Special Teams A Focus For Buffs During Spring
BOULDER - The University of Colorado football team has been working to improve on many facets of its game during spring ball ? and special teams is certainly no exception. After last year, the Buffaloes have really focused on developing and expanding this crucial unit.
Junior Aric Goodman returns as the Buffs' place kicker, but don't expect this season to be a repeat of last year. Although Goodman struggled, hitting 5-of-14 field goals last season, if he continues to kick as accurately as he's been doing so far this spring, the Buffs can anticipate plenty of extra points on the CU scoreboard next fall.
According to special teams coach Kent Riddle, Goodman's improved a great deal.
"For all of spring practices, he's hit about 90 percent of his kicks," Riddle said. "He's been very good when we're inside the 25-yard line.

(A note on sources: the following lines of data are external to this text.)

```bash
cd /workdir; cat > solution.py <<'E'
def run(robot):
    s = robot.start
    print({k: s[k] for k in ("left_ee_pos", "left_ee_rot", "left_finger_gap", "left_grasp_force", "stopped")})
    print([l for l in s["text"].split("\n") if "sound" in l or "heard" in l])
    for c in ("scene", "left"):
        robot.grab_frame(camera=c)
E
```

And that was a huge emphasis for us going in."
Perhaps Goodman's improvement has something to do with his new coach or the new footwork he's using. Goodman has been working with Matt Thompson in the offseason. Thompson himself learned from one of the best as he was coached by a man who worked with current Indianapolis Colts place kicker, four-time Super Bowl champion Adam Vinatieri.
After talking with his coach, Goodman decided that a change in his footwork might help improve his kicking accuracy, so he got rid of a step, changing to a two-step drop instead of a three on field goals. Just like many other kickers who have made this change, Goodman seems to be experiencing success. In the first two spring scrimmages, he nailed 11 field goals out of 15 attempts (.733) and went 6-for-7 on PATs.
"[Taking out a step] shrinks the margin of error a little bit," he said. "It's been pretty effective so far."
Sophomore Darrell Scott is one of the top running backs on the team, but he'll also be a huge factor this year for the Buffs on special teams. Scott has incredible speed and moves as a tailback, but he also has a "cannon for a leg" according to Coach Riddle. That's why he'll be trying his foot as a punter this year.
Scott is a lefty kicker, and he's been trying some of the new rugby style punts where he rolls out the pocket and kicks a line drive, making it difficult for the other team to return.
Having a speedy running back like Scott as a punter gives CU a great threat for Scott to turn around and run with it. So with Scott on the field at say 4th-and-5 or less, he can roll out with the option of running for the first down or punting.
"I'm going to try and be a playmaker," he said.
In addition, Scott's really progressed in terms of his return ability, and according to Coach Riddle: "He's doing a great job catching the ball and really hitting it with confidence."
"He's obviously got a ton of speed and power and he'll be a great weapon to have back there," Riddle said.
Another special teams force is junior wide receiver Josh Smith, who also serves as the Buffs' return man.
There are a lot of Josh Smiths involved in athletics including one on the CU Ski Team and another who plays basketball for the Atlanta Hawks. So with a very common name, football player Josh Smith tries to make himself stand out which he does both on the field and by his nickname.
Smith goes by the name "J-Fly," a title his older brothers gave him when he was little and used to dress up all flashy in their clothes and pretend he was someone famous, like P. Diddy. And Smith brought the name with him all the way to CU.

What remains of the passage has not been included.